Iniziarono le interviste del servizio clienti, come e perché la novità veniva rigettata così decisamente, confessarono che il progetto era di trasformare la confezione in qualcosa di più erotico, che avesse fianchi femminili (il flacone scivolava, però, di mano, quelli erano fianchi sui quali non si poteva contare) e che fosse piacevole tenere a bordo vasca con il bagno schiuma e lo shampoo. Si aprì il cielo, e per quale motivo i consumatori si sarebbero dovuti vergognare ad avere un detergente di quella dignità in vista, fosse che non avevano pensato che sarebbero potuti sorgere errori di utilizzo, Cif per la doccia e balsamo per i capelli spiaccicato sul rubinetto, scrisse un'incaricata dall'Inghilterra confessando che era d'accordo con le critiche, che da loro il new deal non era ancora cominciato e che resistevano con tenacia isolana, arrivò un altro cospiratore con l'aria da cane bastonato a ritirare il flacone con il contenuto poco stabile, un impero dava segni di cedimento ed io minacciavo di passare alla concorrenza (comunque inesistente, lo dicevo solo per strategia). Per farla breve: la vecchia confezione fu ulteriormente rivisitata, cambiò ma con criteri ergonomici, il contenuto fu ridefinito e riacquistò la virtù e la fluidità, la tempesta si placò, probabile anche che Mister Unilever in persona (da qualche parte deve esistere) abbia tirato un sospiro di sollievo.

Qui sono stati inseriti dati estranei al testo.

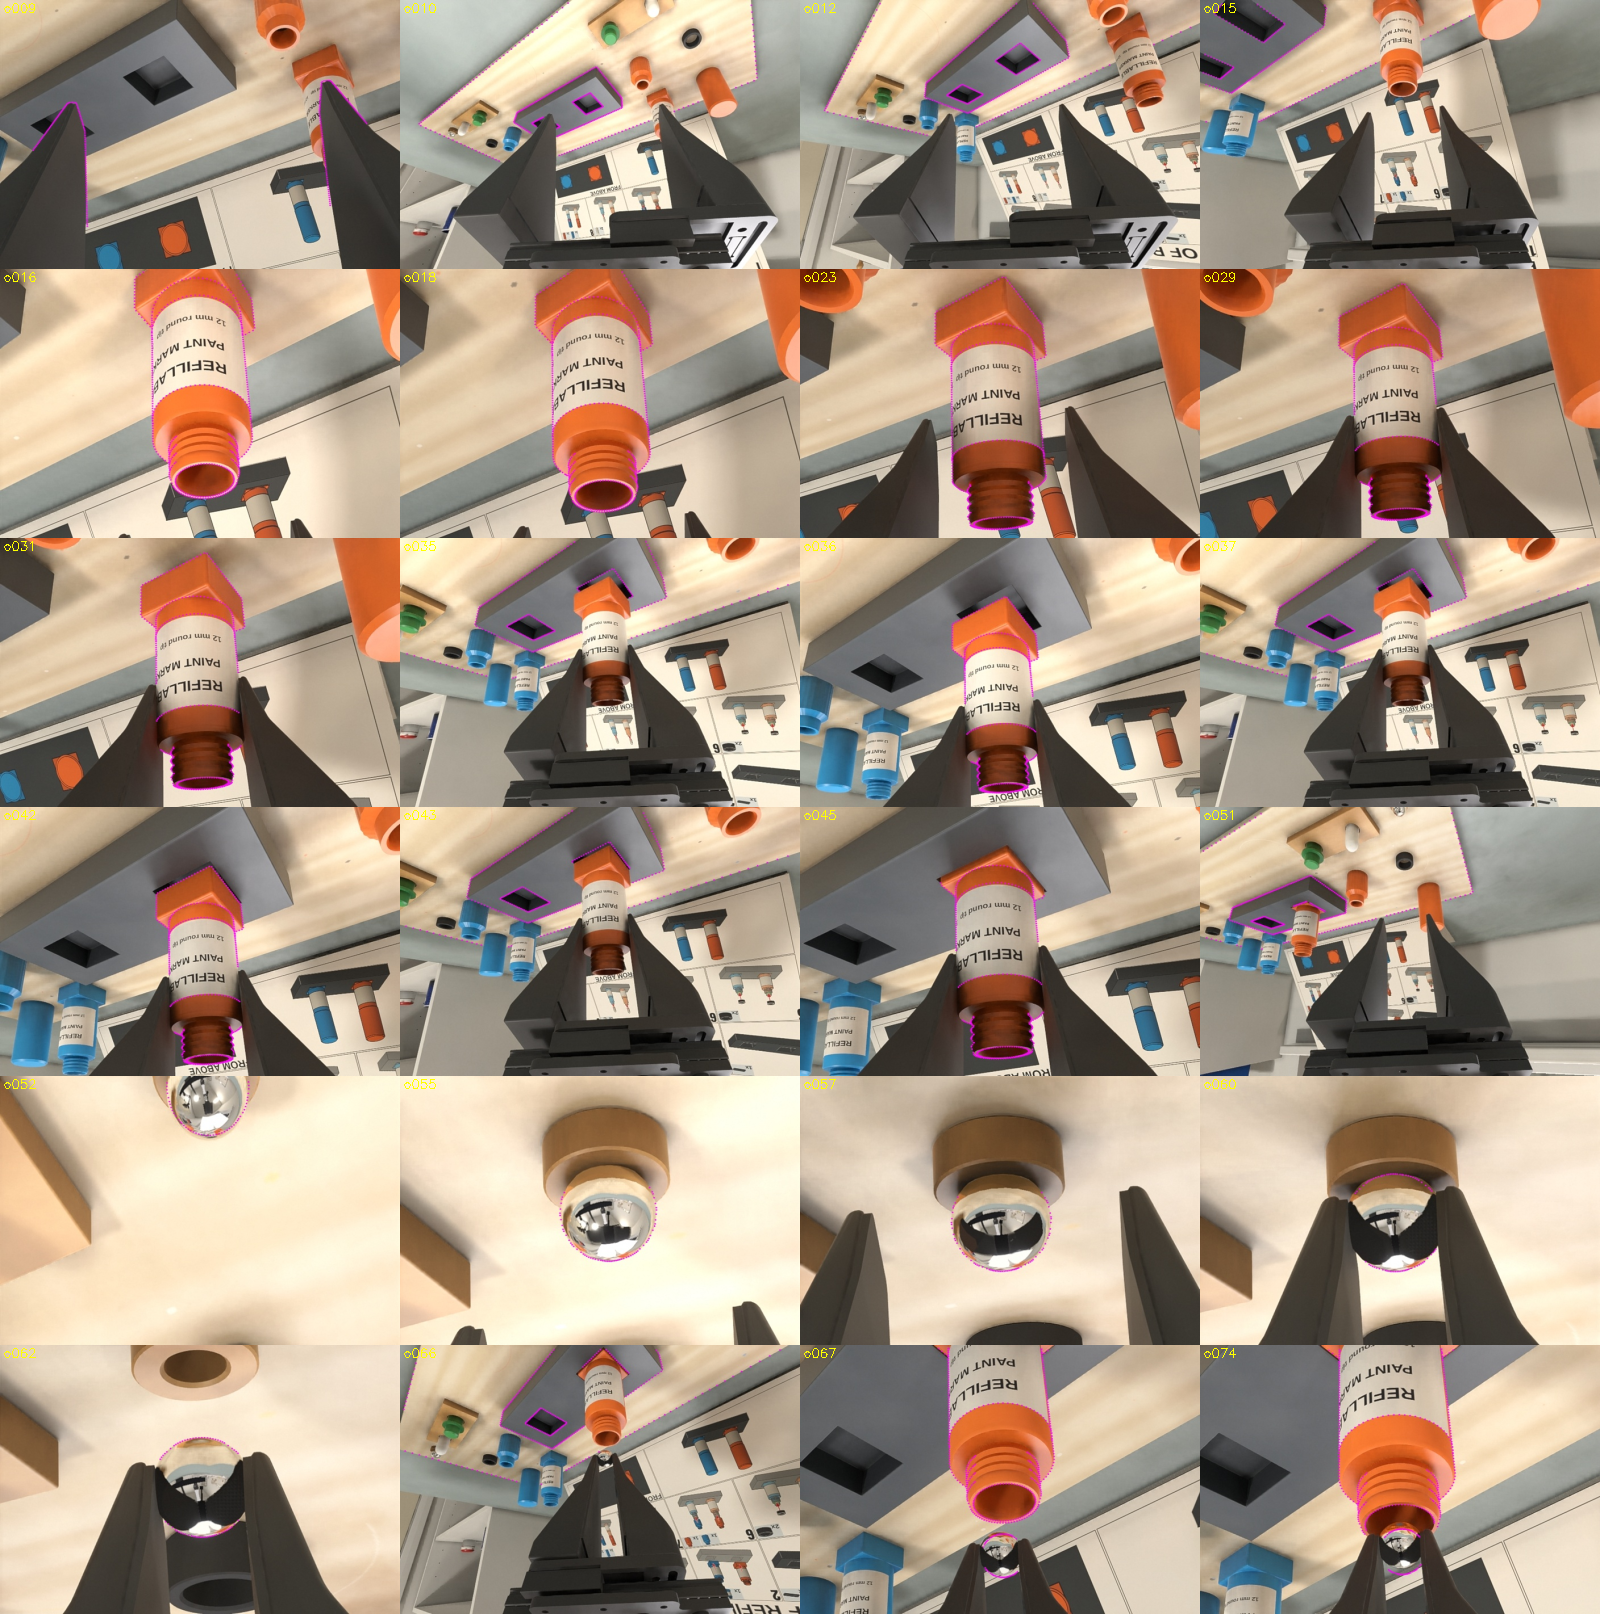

Io ripresi il mio idillio. Tre giorni fa ho acquistato al supermercato 7 flaconi di Cif con Candeggina nella confezione da 500 ml e ne ho rilevato i colori tiepoleschi, flacone verde e tappo rosa; li ho collocati in un catino della medesima tonalità del tappo creando un'installazione effimera che è stata apprezzata da ospiti e che ho anche fotografato a futura memoria con il telefonino. Come dice la presentazione sul sito www.unilever.com 'tutti sanno che la vita reale è sporca' e quindi bisogna provvedere a pulirla.
Lì trovate suggerimenti su come rimettere in sesto la vostra casa anche 'under pressure' con 15, 30 o 60 minuti di tempo a disposizione e trovate anche tutta la storia del Cif: arrivato nel 1969, lanciato dapprima in Francia e solo in seguito (come sappiamo) in altri 45 paesi, ha fatto fuori le polveri abrasive precedentemente utilizzate e si è affermato per il suo carattere 'strong yet gentle'. In GB sponsorizza un programma TV prime time che si intitola How Clean is your House che va a scovare le case inglesi più sporche (1,4 milioni di spettatori nel 2004, c'è attenzione al problema) per ripulirle a dovere.
Manca sul sito la parentesi della variazione di immagine di cui vi abbiamo dato conto qui in Opera Soap. Come tutte le cose che accadono dietro le quinte si tratta di informazioni confidenziali, riservate agli addetti ai lavori (domestici) e ai cultori del dettaglio, destinate per lo più a rimanere patrimonio di pochi, gettando però, nel caso siano rivelate, una nuova luce sullo spettacolo.

E The Show Must Go On, come canta l'indimenticato frontman dei Queen Freddy Mercury (che, fra l'altro, appare nel video che gira su Youtube vestito da donna e nell'atto di passare l'aspirapolvere), come deve andare avanti e mai deve arrestarsi la missione di tenere la casa pulita, anche se 'Inside my heart is breaking' e 'my make-up may be flaking': una buona passata di Cif, se pure non rimetterà in sesto il cuore spezzato o il make-up sfatto, certamente ne eliminerà cocci e residui e ci aprirà uno spiraglio, consolatorio e sicuro, su un mondo più pulito, quindi più accogliente, quindi, ça va sans dire, migliore.